Depois da menção da profundidade da torrente de sangue segue-se um dado sobre seu comprimento: numa extensão de mil e seiscentos estádios. Diante desse dado, Bengel e outros especulam com o comprimento da Palestina.724 Contudo, quando se entende o número como simbólico, o que é mais plausível no presente caso, chega-se precisamente a um resultado que exclui qualquer ideia da Palestina. O que ocorre nesse caso é que o número dos quatro pontos cardeais foi elevado à potência e ainda multiplicado pelo número cem, que expressa a plenitude. Assim esse juízo abarca a terra em todas as suas dimensões imagináveis e até em seu mais afastado recanto. Ao contrário dos juízos que acontecem dentro da história, que constantemente permitiam que a vida, em parte, continuasse, e depois dos quais repetidamente havia os que escaparam, no presente episódio acontece o juízo total.725
Índice:
Apocalipse 14:17-20
Notas:
714. Em grego drépanon, de “quebrar”, “cortar”. Este termo de uso múltiplo pode servir para expressar um machado, uma foice ou uma faca de vindimar. No v. 16 trata-se de uma faca de vindimar, como decorre do uso na vinha. No v. 15 trata-se de uma foice, como se depreende da expressão “ceifa”, que está ligada no grego à expressão “verão”. Na Palestina o colheita do cereal acontece no início do verão, ao passo que a safra de uvas apenas no final do outono.

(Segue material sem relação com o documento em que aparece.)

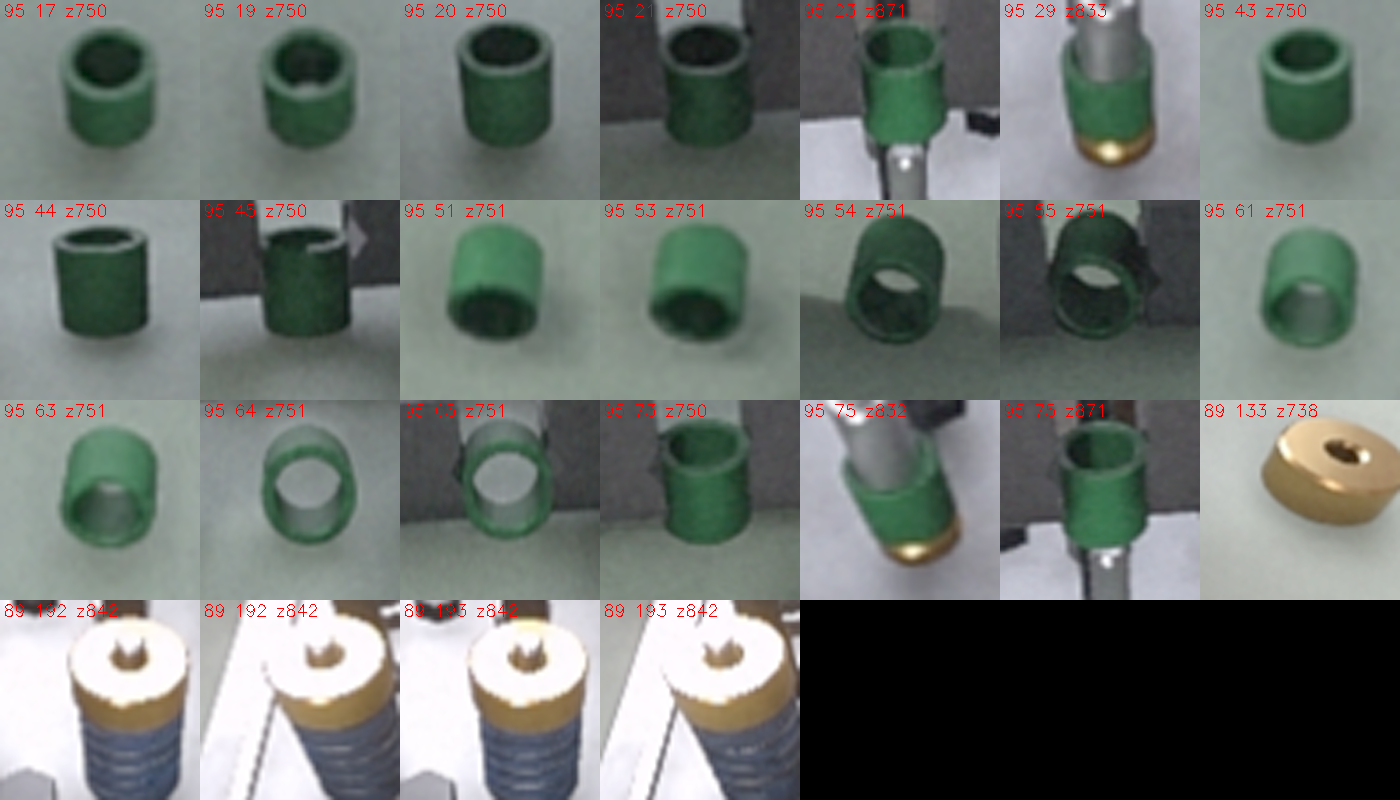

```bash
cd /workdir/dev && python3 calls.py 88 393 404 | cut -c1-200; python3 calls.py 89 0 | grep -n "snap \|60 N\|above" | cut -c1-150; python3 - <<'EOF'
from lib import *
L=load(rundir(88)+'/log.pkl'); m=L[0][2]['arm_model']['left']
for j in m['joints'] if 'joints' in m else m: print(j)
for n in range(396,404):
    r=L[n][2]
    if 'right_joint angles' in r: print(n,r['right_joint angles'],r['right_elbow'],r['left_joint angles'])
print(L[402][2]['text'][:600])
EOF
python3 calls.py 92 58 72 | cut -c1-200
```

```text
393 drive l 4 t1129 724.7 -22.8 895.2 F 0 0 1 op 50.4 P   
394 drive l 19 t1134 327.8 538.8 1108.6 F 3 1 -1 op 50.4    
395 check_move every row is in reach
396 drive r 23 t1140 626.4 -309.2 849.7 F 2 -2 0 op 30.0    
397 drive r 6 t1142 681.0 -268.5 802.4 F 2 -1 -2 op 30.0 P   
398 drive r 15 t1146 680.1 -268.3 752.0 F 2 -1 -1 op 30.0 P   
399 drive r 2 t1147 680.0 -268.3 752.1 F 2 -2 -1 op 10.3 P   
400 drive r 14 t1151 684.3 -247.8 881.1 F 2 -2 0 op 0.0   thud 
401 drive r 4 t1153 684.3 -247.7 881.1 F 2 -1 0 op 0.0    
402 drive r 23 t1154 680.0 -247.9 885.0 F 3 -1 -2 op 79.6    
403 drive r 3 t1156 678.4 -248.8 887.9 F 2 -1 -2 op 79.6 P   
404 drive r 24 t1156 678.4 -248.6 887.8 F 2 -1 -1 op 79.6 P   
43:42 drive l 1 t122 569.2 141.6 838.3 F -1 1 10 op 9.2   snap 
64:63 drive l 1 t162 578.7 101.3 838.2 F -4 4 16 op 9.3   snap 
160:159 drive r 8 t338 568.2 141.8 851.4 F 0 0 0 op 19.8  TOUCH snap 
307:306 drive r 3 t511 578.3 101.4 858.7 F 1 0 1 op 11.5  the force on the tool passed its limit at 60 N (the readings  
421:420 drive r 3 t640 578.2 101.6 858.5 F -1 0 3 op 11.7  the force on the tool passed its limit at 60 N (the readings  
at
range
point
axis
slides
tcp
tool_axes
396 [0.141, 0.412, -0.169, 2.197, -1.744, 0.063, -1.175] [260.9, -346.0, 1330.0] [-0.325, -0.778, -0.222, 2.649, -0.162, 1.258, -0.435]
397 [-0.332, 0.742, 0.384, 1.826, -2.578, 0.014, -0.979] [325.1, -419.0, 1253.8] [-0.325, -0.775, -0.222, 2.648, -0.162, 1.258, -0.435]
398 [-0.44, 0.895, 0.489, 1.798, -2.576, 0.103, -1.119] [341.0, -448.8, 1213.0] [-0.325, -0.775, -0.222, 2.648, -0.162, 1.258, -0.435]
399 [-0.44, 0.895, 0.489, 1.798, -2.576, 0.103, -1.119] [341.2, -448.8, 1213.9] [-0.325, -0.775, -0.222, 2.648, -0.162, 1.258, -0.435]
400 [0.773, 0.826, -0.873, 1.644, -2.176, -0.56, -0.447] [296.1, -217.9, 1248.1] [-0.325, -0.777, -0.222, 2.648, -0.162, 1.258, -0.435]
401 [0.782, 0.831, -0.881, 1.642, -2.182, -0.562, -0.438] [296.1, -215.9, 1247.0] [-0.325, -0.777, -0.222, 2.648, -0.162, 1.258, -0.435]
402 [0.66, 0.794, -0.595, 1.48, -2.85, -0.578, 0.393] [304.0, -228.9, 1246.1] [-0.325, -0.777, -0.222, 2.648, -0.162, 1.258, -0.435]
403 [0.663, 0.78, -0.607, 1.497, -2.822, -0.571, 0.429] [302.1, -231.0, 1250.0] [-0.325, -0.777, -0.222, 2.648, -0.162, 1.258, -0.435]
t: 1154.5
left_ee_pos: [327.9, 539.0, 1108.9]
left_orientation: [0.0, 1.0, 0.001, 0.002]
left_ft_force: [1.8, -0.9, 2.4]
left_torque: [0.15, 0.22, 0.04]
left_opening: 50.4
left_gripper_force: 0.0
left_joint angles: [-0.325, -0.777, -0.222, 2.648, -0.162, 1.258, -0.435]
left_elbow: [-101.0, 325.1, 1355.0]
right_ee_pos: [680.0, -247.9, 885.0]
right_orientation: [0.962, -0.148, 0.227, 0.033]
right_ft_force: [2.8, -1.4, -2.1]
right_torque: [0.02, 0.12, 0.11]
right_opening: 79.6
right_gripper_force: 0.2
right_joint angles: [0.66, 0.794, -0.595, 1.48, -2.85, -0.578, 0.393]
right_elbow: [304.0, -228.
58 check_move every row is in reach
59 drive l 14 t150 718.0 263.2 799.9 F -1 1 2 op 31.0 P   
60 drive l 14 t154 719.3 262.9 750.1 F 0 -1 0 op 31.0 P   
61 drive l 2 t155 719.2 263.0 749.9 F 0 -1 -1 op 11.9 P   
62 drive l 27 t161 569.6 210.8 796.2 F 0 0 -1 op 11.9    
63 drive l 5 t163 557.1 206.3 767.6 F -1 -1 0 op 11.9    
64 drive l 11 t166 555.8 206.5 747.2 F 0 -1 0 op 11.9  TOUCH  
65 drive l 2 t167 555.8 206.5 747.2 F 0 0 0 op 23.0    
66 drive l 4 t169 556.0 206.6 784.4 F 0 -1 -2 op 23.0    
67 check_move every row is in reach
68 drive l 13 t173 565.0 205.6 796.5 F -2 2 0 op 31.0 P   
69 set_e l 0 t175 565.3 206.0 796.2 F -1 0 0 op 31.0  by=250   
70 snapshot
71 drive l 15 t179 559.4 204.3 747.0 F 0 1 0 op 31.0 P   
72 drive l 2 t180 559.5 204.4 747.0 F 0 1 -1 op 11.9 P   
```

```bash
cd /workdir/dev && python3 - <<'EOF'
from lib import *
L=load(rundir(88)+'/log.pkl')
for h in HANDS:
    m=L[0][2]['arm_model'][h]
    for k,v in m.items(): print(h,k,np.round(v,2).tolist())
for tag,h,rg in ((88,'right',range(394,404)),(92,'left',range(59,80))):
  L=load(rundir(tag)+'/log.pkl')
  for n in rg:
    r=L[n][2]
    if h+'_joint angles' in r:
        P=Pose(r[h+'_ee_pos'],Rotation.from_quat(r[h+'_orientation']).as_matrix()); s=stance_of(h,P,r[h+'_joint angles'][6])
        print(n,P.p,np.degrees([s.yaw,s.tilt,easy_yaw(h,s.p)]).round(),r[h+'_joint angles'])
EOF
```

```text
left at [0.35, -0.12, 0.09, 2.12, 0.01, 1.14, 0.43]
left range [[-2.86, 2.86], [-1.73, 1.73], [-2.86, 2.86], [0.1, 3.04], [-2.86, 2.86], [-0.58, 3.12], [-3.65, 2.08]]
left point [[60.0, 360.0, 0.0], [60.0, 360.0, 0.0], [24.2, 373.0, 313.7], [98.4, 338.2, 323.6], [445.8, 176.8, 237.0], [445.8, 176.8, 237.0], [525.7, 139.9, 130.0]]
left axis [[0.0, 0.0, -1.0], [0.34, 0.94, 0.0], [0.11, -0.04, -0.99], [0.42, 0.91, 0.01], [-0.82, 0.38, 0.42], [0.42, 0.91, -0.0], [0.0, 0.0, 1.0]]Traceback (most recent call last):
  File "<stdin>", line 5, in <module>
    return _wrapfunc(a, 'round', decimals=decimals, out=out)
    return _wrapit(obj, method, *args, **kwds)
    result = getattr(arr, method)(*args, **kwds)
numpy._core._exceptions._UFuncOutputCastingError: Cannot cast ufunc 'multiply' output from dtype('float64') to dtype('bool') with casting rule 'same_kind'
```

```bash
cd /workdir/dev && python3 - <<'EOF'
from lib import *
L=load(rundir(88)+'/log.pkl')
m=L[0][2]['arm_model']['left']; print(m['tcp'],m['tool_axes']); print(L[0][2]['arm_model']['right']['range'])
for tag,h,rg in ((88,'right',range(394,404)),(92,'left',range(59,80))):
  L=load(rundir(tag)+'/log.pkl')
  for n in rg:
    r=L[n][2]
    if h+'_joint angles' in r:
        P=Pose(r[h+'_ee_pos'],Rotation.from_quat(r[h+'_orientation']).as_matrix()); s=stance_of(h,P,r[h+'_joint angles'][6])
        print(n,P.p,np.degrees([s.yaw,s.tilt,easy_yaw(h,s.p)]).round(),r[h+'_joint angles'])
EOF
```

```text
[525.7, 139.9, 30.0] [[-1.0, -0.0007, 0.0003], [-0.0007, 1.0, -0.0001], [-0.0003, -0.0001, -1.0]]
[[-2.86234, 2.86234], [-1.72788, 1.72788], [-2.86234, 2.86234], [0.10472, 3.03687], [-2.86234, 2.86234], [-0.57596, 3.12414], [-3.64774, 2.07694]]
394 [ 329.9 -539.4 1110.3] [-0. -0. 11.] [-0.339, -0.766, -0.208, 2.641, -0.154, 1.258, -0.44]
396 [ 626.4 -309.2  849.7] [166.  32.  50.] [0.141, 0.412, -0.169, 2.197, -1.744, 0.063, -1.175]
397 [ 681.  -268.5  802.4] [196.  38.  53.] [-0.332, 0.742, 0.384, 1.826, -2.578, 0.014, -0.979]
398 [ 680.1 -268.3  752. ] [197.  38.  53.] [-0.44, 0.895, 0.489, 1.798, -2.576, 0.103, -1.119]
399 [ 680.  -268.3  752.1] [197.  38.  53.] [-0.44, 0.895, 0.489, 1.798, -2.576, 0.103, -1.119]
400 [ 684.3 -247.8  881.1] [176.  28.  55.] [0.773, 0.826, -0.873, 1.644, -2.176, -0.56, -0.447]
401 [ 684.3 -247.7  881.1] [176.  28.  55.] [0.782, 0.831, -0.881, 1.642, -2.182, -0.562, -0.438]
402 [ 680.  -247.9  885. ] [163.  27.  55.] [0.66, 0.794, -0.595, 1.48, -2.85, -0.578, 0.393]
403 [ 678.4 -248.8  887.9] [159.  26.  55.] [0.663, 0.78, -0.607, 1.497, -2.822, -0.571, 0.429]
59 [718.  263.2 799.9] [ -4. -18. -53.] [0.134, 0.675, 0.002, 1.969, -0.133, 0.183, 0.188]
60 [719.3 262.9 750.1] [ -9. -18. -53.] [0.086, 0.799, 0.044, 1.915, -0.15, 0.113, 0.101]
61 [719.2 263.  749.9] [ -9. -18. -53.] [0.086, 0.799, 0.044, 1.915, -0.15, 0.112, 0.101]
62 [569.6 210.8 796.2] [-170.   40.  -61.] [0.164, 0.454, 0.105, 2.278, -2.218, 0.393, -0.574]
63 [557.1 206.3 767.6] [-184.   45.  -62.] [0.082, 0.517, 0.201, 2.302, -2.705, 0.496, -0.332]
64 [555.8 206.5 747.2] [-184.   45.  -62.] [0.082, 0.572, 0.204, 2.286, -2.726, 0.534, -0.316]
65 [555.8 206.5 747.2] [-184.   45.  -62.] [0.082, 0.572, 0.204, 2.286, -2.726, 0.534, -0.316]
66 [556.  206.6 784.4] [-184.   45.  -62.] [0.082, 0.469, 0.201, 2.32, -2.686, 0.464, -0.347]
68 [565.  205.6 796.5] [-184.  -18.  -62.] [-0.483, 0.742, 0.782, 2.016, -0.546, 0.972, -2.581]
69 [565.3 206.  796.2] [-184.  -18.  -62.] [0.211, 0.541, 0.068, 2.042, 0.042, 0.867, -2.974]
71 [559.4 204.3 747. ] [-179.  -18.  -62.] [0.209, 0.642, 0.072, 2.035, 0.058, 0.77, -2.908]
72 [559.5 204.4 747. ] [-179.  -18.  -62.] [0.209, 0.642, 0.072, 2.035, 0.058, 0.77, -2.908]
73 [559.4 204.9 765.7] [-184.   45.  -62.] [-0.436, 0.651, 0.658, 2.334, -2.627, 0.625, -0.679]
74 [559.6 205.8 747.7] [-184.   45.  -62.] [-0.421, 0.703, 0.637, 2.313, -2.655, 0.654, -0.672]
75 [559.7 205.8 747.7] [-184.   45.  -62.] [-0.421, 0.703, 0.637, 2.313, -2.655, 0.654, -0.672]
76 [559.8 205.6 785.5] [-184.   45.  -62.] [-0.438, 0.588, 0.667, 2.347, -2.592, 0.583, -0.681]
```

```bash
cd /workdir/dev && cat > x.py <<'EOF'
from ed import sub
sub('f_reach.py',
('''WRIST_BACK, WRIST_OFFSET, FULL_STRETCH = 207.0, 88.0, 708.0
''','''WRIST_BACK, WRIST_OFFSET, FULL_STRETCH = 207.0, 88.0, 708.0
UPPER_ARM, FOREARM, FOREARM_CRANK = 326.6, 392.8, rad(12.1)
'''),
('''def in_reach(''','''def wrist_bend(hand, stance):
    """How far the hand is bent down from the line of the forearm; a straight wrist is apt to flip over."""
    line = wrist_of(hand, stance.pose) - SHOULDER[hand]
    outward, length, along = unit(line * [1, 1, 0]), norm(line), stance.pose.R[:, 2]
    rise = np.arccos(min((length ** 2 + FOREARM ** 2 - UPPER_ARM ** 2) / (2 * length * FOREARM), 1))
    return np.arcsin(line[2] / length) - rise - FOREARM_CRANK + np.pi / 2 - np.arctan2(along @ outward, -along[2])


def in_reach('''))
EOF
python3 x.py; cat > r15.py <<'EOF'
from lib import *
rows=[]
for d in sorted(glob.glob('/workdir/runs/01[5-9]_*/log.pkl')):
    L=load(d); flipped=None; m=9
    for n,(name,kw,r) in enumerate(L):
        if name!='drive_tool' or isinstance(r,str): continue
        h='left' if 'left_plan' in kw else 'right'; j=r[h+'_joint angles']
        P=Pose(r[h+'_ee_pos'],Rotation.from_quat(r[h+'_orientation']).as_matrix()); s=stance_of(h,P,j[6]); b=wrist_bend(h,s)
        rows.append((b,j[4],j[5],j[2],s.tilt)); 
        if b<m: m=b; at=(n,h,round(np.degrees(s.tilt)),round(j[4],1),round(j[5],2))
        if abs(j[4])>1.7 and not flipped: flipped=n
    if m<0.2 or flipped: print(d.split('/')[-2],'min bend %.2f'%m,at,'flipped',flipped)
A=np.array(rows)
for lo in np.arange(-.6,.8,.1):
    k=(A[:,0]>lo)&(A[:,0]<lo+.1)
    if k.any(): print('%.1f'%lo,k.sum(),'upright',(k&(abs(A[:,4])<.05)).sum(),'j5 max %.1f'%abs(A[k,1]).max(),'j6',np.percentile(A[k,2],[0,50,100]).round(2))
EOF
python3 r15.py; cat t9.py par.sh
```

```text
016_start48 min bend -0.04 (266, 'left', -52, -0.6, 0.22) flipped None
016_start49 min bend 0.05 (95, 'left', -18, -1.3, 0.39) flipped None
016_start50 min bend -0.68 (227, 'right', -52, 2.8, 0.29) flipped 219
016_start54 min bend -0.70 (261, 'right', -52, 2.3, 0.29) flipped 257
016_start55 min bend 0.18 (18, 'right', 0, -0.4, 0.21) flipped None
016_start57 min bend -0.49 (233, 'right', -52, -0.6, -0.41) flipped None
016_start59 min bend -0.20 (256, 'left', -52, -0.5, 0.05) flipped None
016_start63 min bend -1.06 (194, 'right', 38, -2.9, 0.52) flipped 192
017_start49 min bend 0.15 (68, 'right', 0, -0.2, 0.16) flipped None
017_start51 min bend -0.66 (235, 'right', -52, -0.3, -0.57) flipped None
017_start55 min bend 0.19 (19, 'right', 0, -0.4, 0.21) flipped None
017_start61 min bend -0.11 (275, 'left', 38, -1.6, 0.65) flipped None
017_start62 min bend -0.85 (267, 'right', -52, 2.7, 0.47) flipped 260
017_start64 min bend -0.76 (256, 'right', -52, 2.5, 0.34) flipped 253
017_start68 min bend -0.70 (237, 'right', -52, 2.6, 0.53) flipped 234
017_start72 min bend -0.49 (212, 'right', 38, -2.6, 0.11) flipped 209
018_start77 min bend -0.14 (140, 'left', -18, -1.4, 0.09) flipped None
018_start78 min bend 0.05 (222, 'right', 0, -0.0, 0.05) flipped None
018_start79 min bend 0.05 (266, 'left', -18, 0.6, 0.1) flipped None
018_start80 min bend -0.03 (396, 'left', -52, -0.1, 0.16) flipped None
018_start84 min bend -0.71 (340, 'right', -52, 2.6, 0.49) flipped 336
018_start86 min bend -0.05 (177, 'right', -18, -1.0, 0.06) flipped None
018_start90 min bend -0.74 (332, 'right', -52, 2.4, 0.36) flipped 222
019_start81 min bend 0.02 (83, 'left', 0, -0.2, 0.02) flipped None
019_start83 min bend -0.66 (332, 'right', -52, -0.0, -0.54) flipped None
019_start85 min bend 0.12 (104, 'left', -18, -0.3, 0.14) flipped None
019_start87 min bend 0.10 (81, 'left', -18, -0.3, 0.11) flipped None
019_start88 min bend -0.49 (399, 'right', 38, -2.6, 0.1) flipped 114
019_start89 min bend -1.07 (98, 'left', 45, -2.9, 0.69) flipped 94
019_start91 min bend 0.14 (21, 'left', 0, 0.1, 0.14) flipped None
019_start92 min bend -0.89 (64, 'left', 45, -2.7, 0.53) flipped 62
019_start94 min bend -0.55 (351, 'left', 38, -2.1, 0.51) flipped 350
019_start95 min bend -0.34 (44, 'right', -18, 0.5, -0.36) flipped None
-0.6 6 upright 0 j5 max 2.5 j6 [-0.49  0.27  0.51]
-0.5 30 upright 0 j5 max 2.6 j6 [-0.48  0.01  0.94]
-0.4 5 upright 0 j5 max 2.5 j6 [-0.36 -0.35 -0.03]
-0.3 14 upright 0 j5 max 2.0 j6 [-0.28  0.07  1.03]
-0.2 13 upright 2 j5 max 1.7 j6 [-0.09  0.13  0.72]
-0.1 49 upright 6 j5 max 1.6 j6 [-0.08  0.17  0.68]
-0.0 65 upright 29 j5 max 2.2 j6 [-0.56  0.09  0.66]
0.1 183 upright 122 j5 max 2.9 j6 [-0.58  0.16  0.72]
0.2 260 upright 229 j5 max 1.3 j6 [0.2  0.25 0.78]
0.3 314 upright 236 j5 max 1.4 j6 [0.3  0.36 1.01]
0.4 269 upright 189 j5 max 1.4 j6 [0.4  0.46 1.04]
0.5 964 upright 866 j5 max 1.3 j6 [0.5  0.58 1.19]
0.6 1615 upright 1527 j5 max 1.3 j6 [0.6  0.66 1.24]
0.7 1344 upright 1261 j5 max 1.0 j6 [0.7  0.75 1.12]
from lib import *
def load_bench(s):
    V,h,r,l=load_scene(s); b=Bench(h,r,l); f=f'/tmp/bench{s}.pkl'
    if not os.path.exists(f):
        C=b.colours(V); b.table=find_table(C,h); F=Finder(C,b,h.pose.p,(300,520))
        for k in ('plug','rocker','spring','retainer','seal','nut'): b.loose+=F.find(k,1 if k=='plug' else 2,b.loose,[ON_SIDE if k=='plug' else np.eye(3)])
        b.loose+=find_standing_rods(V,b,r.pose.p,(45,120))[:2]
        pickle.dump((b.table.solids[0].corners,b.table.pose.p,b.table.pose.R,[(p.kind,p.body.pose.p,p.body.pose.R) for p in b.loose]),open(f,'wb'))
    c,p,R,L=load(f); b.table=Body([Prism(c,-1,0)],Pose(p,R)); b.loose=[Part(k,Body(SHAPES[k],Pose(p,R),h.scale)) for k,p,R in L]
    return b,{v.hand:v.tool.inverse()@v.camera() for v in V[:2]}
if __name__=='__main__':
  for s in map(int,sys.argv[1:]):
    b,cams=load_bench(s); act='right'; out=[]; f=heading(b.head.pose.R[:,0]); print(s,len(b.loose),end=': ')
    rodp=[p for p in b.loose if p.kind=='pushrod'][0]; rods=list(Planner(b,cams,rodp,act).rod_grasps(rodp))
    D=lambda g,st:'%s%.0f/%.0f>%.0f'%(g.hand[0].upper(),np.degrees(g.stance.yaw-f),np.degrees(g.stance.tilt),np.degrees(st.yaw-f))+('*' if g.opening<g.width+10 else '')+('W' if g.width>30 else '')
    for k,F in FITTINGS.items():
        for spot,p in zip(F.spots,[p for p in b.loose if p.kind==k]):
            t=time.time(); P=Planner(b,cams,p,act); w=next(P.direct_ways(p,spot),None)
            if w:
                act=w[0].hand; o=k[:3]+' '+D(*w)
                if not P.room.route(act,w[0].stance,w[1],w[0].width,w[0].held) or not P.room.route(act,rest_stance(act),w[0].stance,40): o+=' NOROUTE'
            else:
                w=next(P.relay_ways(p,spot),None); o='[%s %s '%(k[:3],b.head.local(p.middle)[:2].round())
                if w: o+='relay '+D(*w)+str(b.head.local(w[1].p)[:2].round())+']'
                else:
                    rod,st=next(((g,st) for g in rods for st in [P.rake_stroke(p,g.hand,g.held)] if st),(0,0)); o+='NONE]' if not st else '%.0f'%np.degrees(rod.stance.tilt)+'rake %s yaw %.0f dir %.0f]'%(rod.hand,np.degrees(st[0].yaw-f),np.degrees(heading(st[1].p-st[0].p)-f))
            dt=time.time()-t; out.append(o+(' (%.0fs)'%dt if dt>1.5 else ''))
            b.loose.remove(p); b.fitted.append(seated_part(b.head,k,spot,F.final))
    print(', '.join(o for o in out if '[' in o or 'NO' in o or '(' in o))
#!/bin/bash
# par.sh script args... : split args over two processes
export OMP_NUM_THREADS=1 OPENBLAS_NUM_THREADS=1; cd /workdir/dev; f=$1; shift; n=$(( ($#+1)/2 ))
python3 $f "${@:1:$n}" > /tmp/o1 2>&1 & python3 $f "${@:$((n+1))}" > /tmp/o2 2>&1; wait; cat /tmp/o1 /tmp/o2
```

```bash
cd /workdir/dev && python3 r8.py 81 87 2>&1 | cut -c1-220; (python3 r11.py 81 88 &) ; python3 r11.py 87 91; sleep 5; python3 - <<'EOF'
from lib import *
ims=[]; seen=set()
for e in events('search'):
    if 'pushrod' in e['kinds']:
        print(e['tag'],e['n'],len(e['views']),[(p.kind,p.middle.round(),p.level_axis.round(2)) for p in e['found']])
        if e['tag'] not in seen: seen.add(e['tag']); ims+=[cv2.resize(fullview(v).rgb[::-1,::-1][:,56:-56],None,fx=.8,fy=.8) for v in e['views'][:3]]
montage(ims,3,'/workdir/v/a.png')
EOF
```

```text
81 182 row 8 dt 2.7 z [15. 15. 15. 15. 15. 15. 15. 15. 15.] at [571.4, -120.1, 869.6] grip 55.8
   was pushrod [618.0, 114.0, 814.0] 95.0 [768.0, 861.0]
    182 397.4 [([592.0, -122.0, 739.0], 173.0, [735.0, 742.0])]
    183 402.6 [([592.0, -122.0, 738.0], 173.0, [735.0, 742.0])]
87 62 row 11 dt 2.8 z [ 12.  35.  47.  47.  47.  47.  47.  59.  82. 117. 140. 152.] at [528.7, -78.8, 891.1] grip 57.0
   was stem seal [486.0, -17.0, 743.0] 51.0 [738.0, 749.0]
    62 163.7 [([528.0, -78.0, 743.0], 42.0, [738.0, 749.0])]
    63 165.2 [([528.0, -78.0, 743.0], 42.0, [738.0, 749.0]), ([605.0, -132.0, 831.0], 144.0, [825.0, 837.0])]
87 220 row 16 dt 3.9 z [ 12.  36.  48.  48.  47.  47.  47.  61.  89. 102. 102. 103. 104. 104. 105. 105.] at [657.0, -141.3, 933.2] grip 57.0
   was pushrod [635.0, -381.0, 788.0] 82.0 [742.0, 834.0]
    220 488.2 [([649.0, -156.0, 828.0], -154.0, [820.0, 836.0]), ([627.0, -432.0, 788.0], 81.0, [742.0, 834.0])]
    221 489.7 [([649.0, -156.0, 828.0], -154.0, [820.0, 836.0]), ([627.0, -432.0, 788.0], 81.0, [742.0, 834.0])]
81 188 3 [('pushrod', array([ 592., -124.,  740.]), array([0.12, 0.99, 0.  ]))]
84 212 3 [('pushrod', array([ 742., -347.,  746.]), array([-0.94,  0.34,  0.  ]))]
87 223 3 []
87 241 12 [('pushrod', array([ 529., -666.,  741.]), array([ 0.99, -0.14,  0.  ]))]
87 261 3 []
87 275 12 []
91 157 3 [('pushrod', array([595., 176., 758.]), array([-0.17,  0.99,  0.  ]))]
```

297. O Apocalipse parece estar fazendo uma distinção entre o “altar de ouro”, i. e, o altar de incenso (Êx 30.3; aqui em Ap 8.3-5; 9.13), e o “altar” (Ap 6.9; 11.1; 14.18; 16.7). Este último corresponde ao altar de holocaustos.
720. Em geral, as instalações de lagares eram esculpidas na rocha inteiriça: um rebaixamento raso, do qual pequenas aberturas de escoamento conduziam até um segundo recipiente, situado mais abaixo. Na bacia de cima os homens descalços calcavam as uvas, segurando-se em cordas suspensas ou uns nos outros, e cantavam para manter o ritmo.
721. O termo tem uso análogo em Mt 5.13; Jo 15.6; Ap 11.2; 22.15.
722. Gn 49.11; Dt 32.14; Is 63.3,6. Na Páscoa judaica costumava-se beber vinho tinto.
723. Cf. Bornkamm, Ki-ThW vol. iv, pág. 261, A. 8.
724. O comprimento deveria perfazer cerca de 300 km (cf. blh), portanto, bem mais que a extensão desse país.
725 Langenberg toma por base o número quarenta como cifra da provação. Multiplicado por si próprio, resultaria no conceito da provação extrema. Contudo, de forma alguma o termo “provação” é apropriado para reproduzir o conteúdo do texto.